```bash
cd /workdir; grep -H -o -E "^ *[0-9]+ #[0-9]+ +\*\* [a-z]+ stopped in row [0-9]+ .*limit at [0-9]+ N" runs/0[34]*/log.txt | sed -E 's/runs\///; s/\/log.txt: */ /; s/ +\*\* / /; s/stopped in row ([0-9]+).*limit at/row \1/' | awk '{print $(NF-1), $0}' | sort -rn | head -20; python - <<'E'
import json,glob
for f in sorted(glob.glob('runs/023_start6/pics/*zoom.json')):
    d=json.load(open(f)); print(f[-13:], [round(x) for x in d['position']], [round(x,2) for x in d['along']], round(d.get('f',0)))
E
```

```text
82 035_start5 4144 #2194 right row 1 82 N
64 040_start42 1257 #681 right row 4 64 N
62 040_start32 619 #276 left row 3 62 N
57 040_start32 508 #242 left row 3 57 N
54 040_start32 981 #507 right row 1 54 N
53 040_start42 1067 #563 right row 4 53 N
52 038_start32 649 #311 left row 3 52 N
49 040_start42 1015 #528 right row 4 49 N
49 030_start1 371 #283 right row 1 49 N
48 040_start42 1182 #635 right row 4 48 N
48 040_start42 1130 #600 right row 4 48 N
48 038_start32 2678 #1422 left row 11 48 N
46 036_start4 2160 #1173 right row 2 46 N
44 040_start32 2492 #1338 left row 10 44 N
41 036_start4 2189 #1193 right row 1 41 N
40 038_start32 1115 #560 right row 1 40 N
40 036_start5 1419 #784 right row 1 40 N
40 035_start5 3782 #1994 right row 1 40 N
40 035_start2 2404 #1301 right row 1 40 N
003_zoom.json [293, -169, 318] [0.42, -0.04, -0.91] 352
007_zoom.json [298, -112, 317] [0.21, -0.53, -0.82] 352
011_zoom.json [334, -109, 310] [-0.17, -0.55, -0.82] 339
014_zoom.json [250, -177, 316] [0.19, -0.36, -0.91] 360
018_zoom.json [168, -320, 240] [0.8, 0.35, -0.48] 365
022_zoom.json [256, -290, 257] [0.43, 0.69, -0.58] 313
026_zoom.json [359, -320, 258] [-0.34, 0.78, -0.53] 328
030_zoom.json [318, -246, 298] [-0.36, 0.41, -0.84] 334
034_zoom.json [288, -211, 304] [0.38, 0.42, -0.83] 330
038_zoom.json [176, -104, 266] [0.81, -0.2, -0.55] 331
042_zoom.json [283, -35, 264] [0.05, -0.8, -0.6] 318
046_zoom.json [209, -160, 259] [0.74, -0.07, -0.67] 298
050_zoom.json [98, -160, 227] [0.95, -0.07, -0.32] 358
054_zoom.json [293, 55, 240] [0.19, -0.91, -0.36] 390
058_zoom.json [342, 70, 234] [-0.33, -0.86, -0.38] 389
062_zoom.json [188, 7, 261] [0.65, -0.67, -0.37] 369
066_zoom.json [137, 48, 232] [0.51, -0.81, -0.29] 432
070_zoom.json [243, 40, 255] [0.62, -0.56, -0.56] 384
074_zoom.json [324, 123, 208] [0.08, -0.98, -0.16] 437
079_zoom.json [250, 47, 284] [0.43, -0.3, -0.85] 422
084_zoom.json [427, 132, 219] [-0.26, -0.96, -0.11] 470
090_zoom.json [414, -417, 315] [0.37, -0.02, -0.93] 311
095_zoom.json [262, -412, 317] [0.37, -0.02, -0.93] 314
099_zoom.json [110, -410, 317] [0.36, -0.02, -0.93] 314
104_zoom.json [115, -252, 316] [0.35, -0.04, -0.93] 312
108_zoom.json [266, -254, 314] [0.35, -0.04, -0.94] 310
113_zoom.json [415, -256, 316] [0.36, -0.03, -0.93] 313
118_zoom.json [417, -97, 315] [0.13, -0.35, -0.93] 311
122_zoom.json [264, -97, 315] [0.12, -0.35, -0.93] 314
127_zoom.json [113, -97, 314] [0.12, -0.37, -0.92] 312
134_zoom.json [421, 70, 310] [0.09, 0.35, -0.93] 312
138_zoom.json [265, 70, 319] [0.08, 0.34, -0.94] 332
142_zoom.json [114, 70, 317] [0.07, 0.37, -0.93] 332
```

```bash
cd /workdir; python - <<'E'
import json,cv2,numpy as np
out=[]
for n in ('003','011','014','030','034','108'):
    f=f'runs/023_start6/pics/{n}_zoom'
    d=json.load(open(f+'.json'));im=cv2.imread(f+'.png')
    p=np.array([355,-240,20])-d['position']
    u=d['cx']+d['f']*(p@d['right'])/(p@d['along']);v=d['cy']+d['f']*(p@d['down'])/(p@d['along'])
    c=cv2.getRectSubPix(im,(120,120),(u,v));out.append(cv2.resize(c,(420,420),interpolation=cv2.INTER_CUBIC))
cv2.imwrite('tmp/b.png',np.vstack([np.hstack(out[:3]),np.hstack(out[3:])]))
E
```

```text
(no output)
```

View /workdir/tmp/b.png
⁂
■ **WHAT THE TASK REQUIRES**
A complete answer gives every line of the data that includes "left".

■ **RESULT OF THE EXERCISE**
62 040_start32 619 #276 left row 3 62 N
57 040_start32 508 #242 left row 3 57 N
52 038_start32 649 #311 left row 3 52 N
48 038_start32 2678 #1422 left row 11 48 N
44 040_start32 2492 #1338 left row 10 44 N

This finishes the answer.